Spring New Zealand Lamb
Lamb will vary in taste and texture, according to the age of the animal and the type of pasture it was grazed on. Spring New Zealand Lamb is available from early Spring until the Summer. It is very tender and has a more refined flavour as it has not had as much time to graze. New season spring New Zealand lamb should be cooked simply so the delicate taste is not overpowered. It is later in the year that lamb acquires a stronger more robust taste.
Young lambs depend on milk from their mothers to get their vital nutrients however they will start to feed on grass after about three to four weeks of age. Most early spring lamb you will see in the shops are reared almost entirely from grass.
Early season lambs have a softer whiter fat. This fat coverage is important as a small quantity in the cooking enhances the succulence and overall flavour of the lamb during cooking. Later in the year the rate at which the grass grows slows down and this change leads to more variable types of meat and surrounding fat.

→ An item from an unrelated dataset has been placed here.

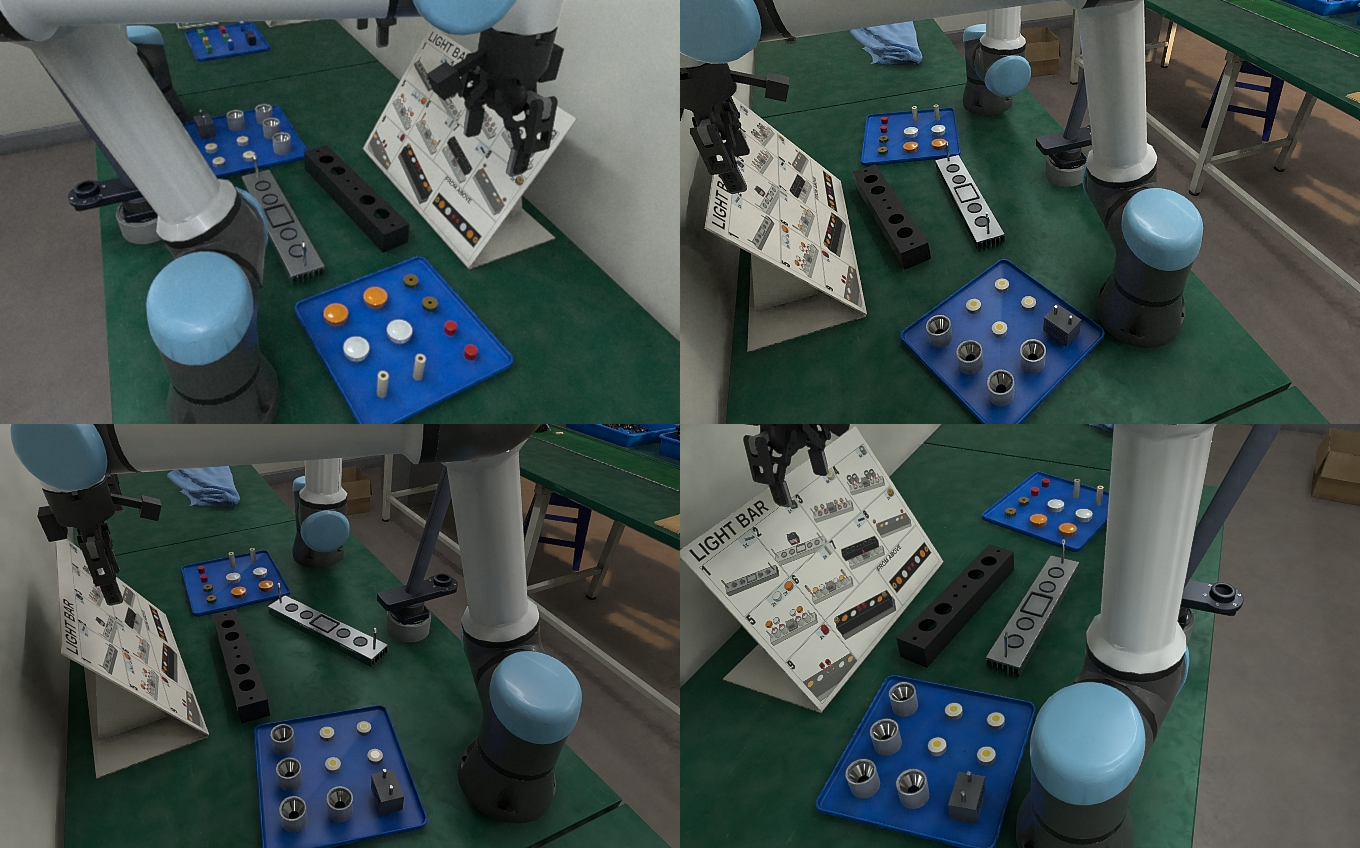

The popularity of spring lamb is due to its delicate flavour and succulent, tender texture. The younger the animal is the more tender the meat and milder the flavour with a hint of sweetness. The meat from younger animals will be paler getting darker as the animal ages. When cooking your spring lamb try not to add too many other flavours apart from a bit of seasoning. Around Easter Spring New Zealand Lamb makes the ideal roast.